Advanced Bionics Agrees to Takeover
Advanced Bionics Corp., a medical device company controlled by Los Angeles businessman Alfred E. Mann, agreed Tuesday to be acquired by industry giant Boston Scientific Corp.
Based in Valencia, Advanced Bionics develops miniature devices for deafness, pain and neurological disorders. Mann, 78, is a former aerospace entrepreneur who has made a fortune building and then selling biomedical firms. He started the company in 1993 with technology spun out of his nonprofit research organization, the Alfred E. Mann Foundation.
Advanced Bionics has one product on the market -- a hearing aid implant -- and had sales of $53 million in 2003. But the company is preparing to launch an under-the-skin device for chronic back pain and is working on other applications for its technology, including treatments for migraines, urinary incontinence and erectile dysfunction.
Based in Natick, Mass., Boston Scientific is the world’s leader in drug-coated stents, used to keep arteries open after they are unclogged through surgery. The acquisition of Advanced Bionics would give Boston Scientific a portal into the emerging field of neurostimulation, in which electrical impulses are used to control nerves.
Boston Scientific said it would pay Advanced Bionics shareholders $740 million upon the deal’s closing, which is expected within days. The company also would make additional payments over the next 10 years based on the success of Advanced Bionics products. The companies said the total payouts could reach $4 billion if Advanced Bionics sales touched $1 billion in the next decade.
Boston Scientific told analysts that it expected markets for Advanced Bionics products to grow considerably. It estimated that sales of hearing devices similar to the one sold by Advanced Bionics could reach $3.8 billion by 2010.

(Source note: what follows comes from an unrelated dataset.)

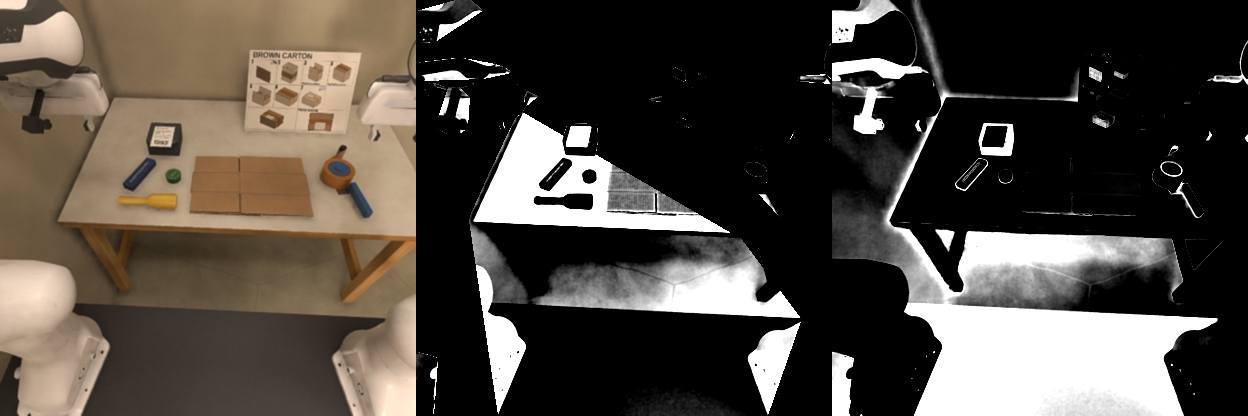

John P. Calcagnini, an analyst with CIBC World Markets, speculated that Advanced Bionics’ devices might have applications for heart patients, providing Boston Scientific with an avenue into the market for implantable defibrillators. “It is a win-win deal for both companies,” he said.
In New York Stock Exchange trading, Boston Scientific’s shares rose $1.30 to $45.60. The shares have gained 75% in the last year.
In 1996, three years after Mann launched Advanced Bionics, the firm introduced its auditory implant for adults, and in 1997 it started selling the device for children. It controls 26% of the market for such hearing aids.
In April, Advanced Bionics received Food and Drug Administration approval for an implantable device to help sufferers of chronic back pain. It is the first to contain a rechargeable battery and should reach the market before the end of this year.
The invention that led to the deal with Boston Scientific is called bion, a slender device less than 2 inches long that Advanced Bionics is testing for incontinence and migraines.
Jeff Greiner, president of Advanced Bionics, approached Boston Scientific and its rivals to discuss possible development deals for bion. Advanced Bionics has 15 potential uses in mind, including for stroke, sleep apnea and Parkinson’s disease, but did not have the funds to develop them.
As talks progressed, Boston Scientific and Johnson & Johnson made acquisition offers for Advanced Bionics, Greiner said. Boston Scientific’s proposal was the more attractive because it was tied to product sales.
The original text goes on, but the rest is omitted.